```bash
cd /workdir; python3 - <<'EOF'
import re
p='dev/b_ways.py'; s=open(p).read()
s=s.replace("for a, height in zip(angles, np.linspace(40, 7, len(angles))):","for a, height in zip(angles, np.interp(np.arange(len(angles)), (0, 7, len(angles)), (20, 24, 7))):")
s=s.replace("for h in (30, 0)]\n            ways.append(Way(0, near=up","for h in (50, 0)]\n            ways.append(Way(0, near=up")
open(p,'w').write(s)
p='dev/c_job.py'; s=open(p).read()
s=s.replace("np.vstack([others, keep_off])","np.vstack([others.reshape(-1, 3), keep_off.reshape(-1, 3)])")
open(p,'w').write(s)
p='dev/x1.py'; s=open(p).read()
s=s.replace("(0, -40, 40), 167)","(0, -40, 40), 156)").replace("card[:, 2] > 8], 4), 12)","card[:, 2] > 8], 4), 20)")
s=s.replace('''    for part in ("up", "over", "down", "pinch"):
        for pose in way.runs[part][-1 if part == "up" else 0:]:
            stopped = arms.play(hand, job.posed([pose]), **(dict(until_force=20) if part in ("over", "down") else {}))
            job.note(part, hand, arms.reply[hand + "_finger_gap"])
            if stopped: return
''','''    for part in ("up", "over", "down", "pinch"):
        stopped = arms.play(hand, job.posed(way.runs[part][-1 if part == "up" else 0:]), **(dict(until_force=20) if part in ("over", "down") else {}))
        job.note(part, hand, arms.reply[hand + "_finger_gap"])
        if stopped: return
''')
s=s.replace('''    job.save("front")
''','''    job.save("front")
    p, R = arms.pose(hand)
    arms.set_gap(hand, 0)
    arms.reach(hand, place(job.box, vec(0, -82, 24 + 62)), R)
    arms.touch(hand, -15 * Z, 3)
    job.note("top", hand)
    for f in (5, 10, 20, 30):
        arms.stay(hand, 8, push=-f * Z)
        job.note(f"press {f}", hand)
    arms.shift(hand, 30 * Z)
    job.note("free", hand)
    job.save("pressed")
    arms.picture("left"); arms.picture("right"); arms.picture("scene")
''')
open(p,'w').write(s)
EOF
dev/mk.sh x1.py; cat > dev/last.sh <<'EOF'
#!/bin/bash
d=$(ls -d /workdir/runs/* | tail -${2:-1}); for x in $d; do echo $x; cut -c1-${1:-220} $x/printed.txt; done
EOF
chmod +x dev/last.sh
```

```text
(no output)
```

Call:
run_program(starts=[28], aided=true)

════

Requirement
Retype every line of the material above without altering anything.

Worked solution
```bash
cd /workdir; python3 - <<'EOF'
import re
p='dev/b_ways.py'; s=open(p).read()
s=s.replace("for a, height in zip(angles, np.linspace(40, 7, len(angles))):","for a, height in zip(angles, np.interp(np.arange(len(angles)), (0, 7, len(angles)), (20, 24, 7))):")
s=s.replace("for h in (30, 0)]\n            ways.append(Way(0, near=up","for h in (50, 0)]\n            ways.append(Way(0, near=up")
open(p,'w').write(s)
p='dev/c_job.py'; s=open(p).read()
s=s.replace("np.vstack([others, keep_off])","np.vstack([others.reshape(-1, 3), keep_off.reshape(-1, 3)])")
open(p,'w').write(s)
p='dev/x1.py'; s=open(p).read()
s=s.replace("(0, -40, 40), 167)","(0, -40, 40), 156)").replace("card[:, 2] > 8], 4), 12)","card[:, 2] > 8], 4), 20)")
s=s.replace('''    for part in ("up", "over", "down", "pinch"):
        for pose in way.runs[part][-1 if part == "up" else 0:]:
            stopped = arms.play(hand, job.posed([pose]), **(dict(until_force=20) if part in ("over", "down") else {}))
            job.note(part, hand, arms.reply[hand + "_finger_gap"])
            if stopped: return
''','''    for part in ("up", "over", "down", "pinch"):
        stopped = arms.play(hand, job.posed(way.runs[part][-1 if part == "up" else 0:]), **(dict(until_force=20) if part in ("over", "down") else {}))
        job.note(part, hand, arms.reply[hand + "_finger_gap"])
        if stopped: return
''')
s=s.replace('''    job.save("front")
''','''    job.save("front")
    p, R = arms.pose(hand)
    arms.set_gap(hand, 0)
    arms.reach(hand, place(job.box, vec(0, -82, 24 + 62)), R)
    arms.touch(hand, -15 * Z, 3)
    job.note("top", hand)
    for f in (5, 10, 20, 30):
        arms.stay(hand, 8, push=-f * Z)
        job.note(f"press {f}", hand)
    arms.shift(hand, 30 * Z)
    job.note("free", hand)
    job.save("pressed")
    arms.picture("left"); arms.picture("right"); arms.picture("scene")
''')
open(p,'w').write(s)
EOF
dev/mk.sh x1.py; cat > dev/last.sh <<'EOF'
#!/bin/bash
d=$(ls -d /workdir/runs/* | tail -${2:-1}); for x in $d; do echo $x; cut -c1-${1:-220} $x/printed.txt; done
EOF
chmod +x dev/last.sh
```

```text
(no output)
```

Call:
run_program(starts=[28], aided=true)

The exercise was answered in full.